He looked over at her as they walked in silence past Honeydukes. He would have hoped that she'd be different in a good way, that she'd moved on with her life in a year, but she really was a mess. The Rose that he knew wouldn't have reacted like this over being stood up.

She was shivering violently, and he supposed he should do the gentlemanly thing and give her his jacket. "You're bloody insane to come out without a coat on a night like this," he muttered, reluctantly draping it over her shoulders.

"I like this coat. It smells of you." Rose tried to slip her hand into his, and gave him a pained look when he snatched it away. "I love you, Scorpius."

He'd always hated how clingy she was when she was drunk. "No you don't. That's the alcohol talking," Scorpius told her firmly. This was really not a conversation he wanted to have.

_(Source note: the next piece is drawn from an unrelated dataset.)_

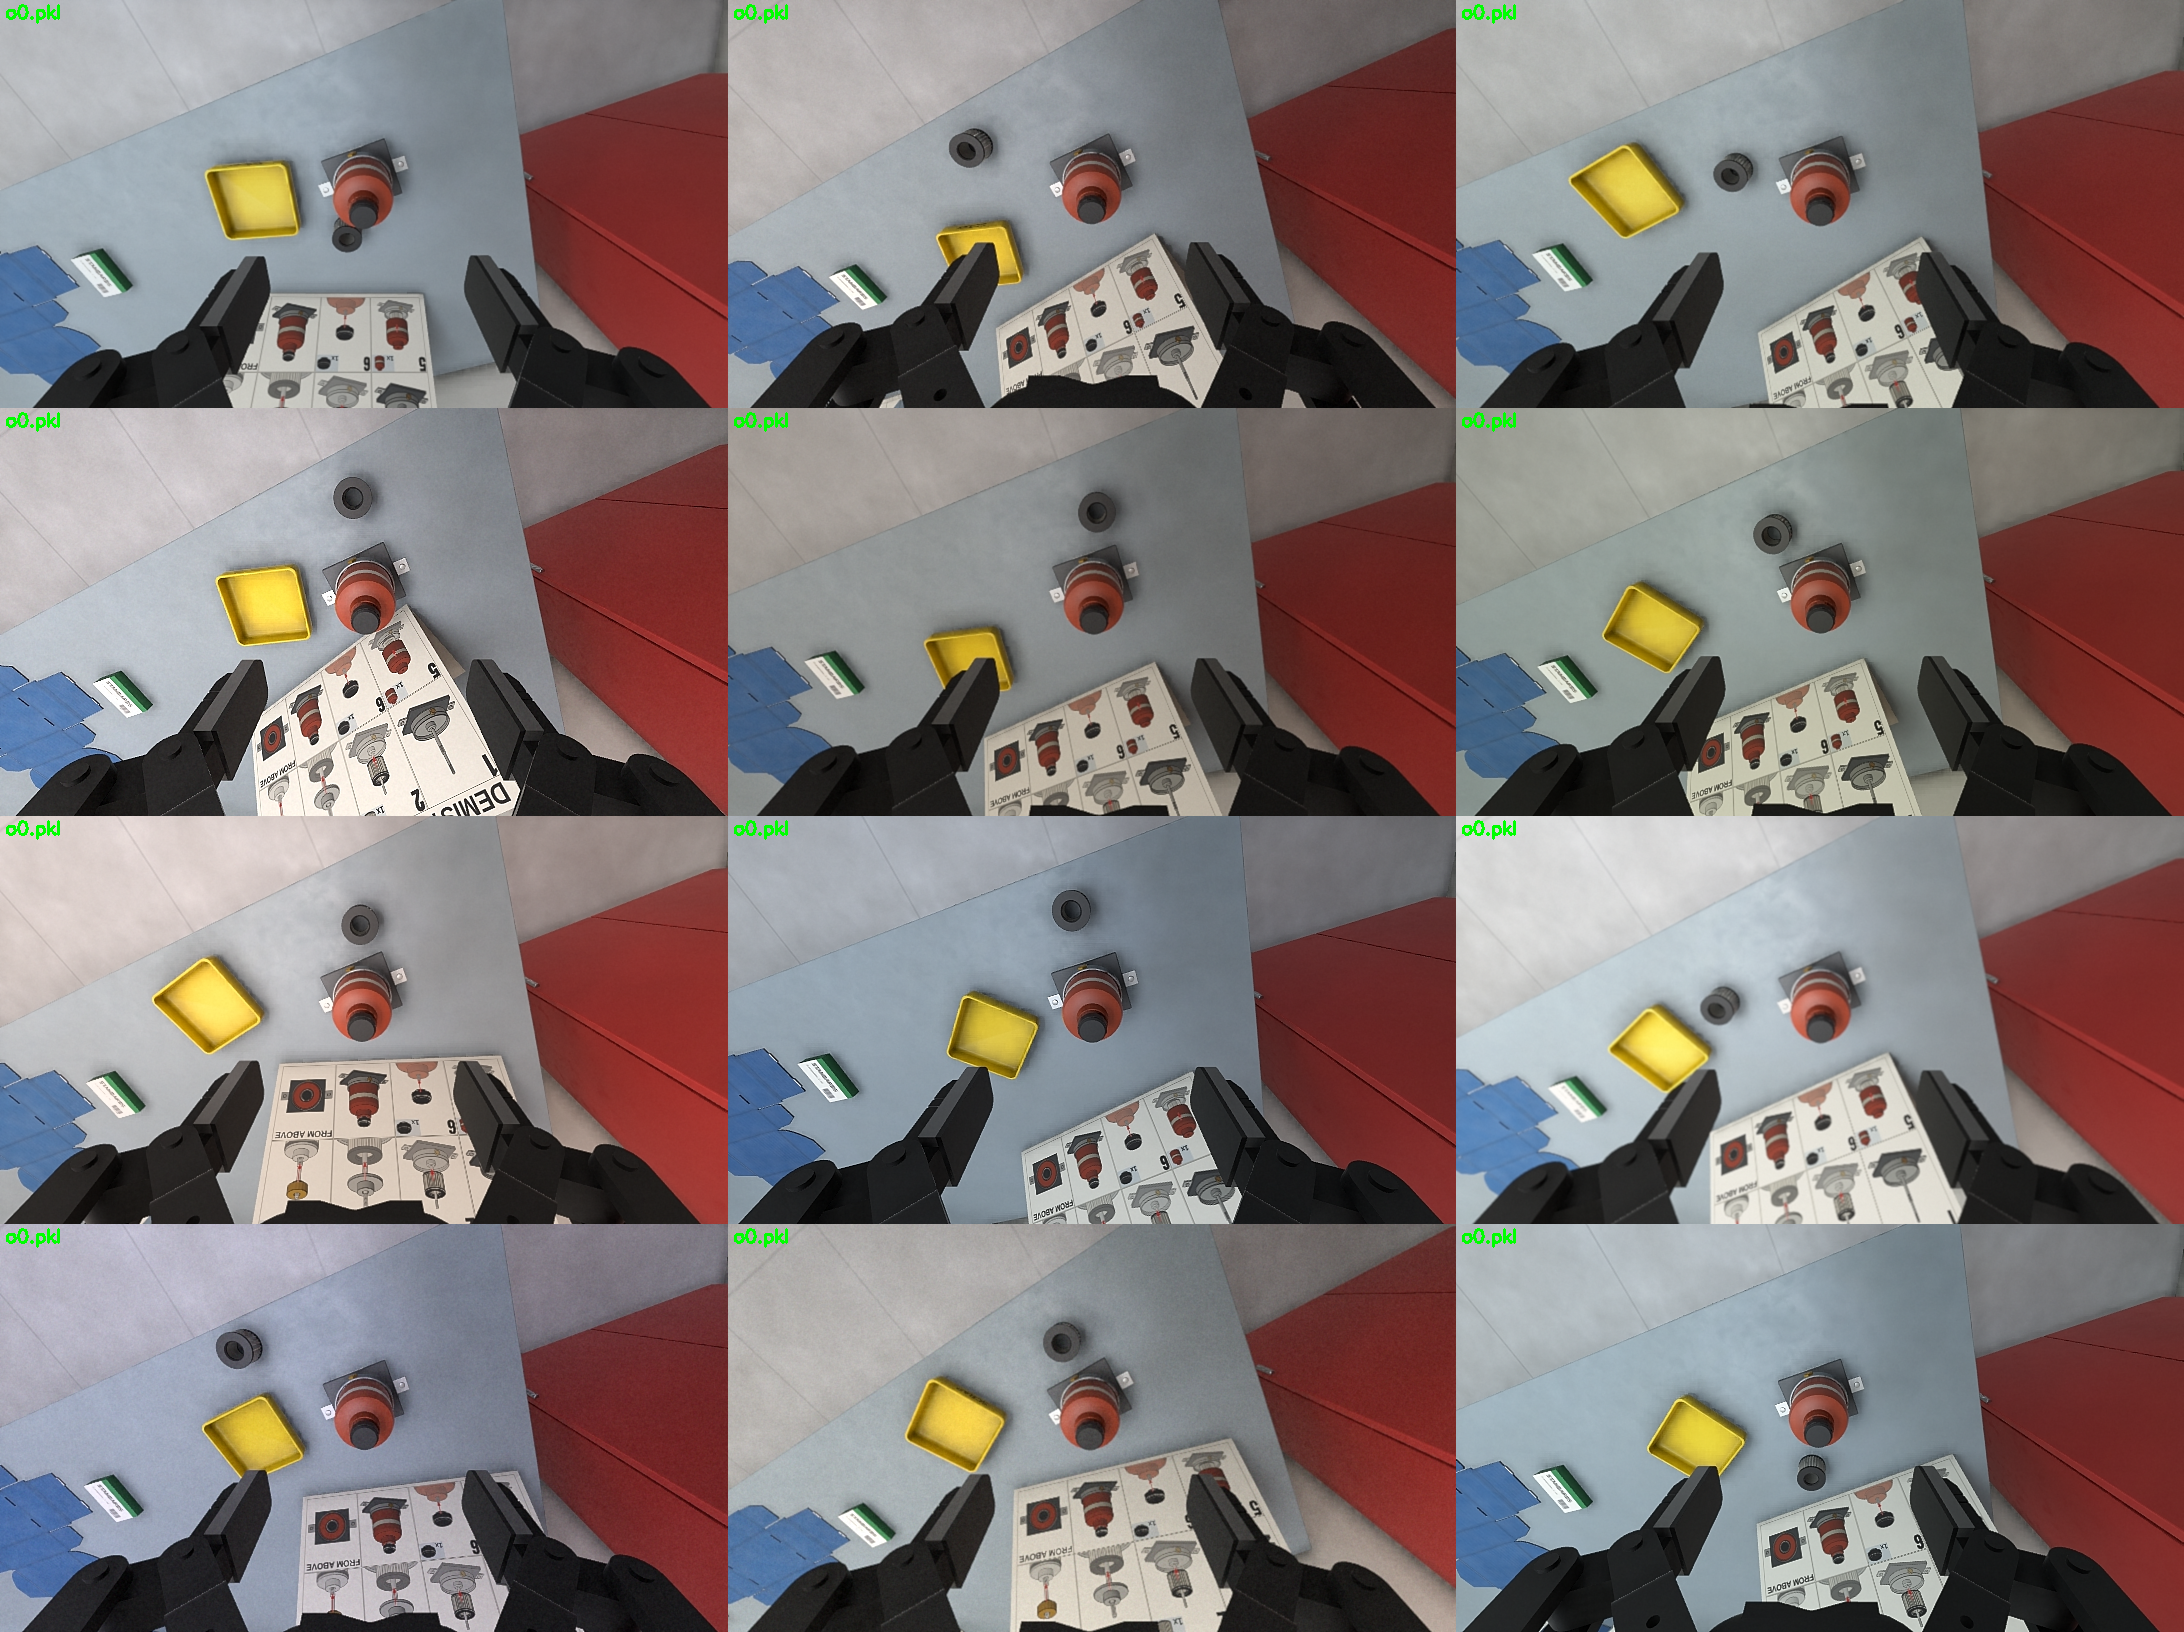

"No, I'm serious," Rose insisted, gripping Scorpius's forearm tightly and making him stop walking to listen to her. "Even if the guy from tonight had turned up, it wouldn't have been right. He's not you. Why did we break up again?"

"You know why. Or, at least, you would if you were sober."

"You sound like my mother. It isn't against the bloody law to have a couple of Firewhiskeys on a Friday night," she said, rolling her eyes again. "We didn't seriously break up over what happened with Lorcan, did we? Because look."

Before Scorpius could do anything about it, Rose had seized him by the collar and pulled him towards her, allowing her to sloppily kiss him on the lips.

"Rose!" he protested, wiping the smear of lipstick off his face.

"That's all it was. Don't you see?" she demanded. "A drunken kiss doesn't have to mean anything. We really had something, Scorpius."

She was looking at him intently, and he couldn't help thinking about how much he'd always loved her eyes. "Come on," he muttered, forcing himself to bring his eyes away from her gaze. Dragging Rose by the arm, he set off again towards the Hog's Head, and he could hear her heels clacking as she staggered along behind him.

He had no idea why he was helping her. He had no chivalrous obligation towards her now that they weren't together anymore – he was almost behaving like a Gryffindor, except that he was far too much of a coward. Any Gryffindor would have had the courage to face Rose by now.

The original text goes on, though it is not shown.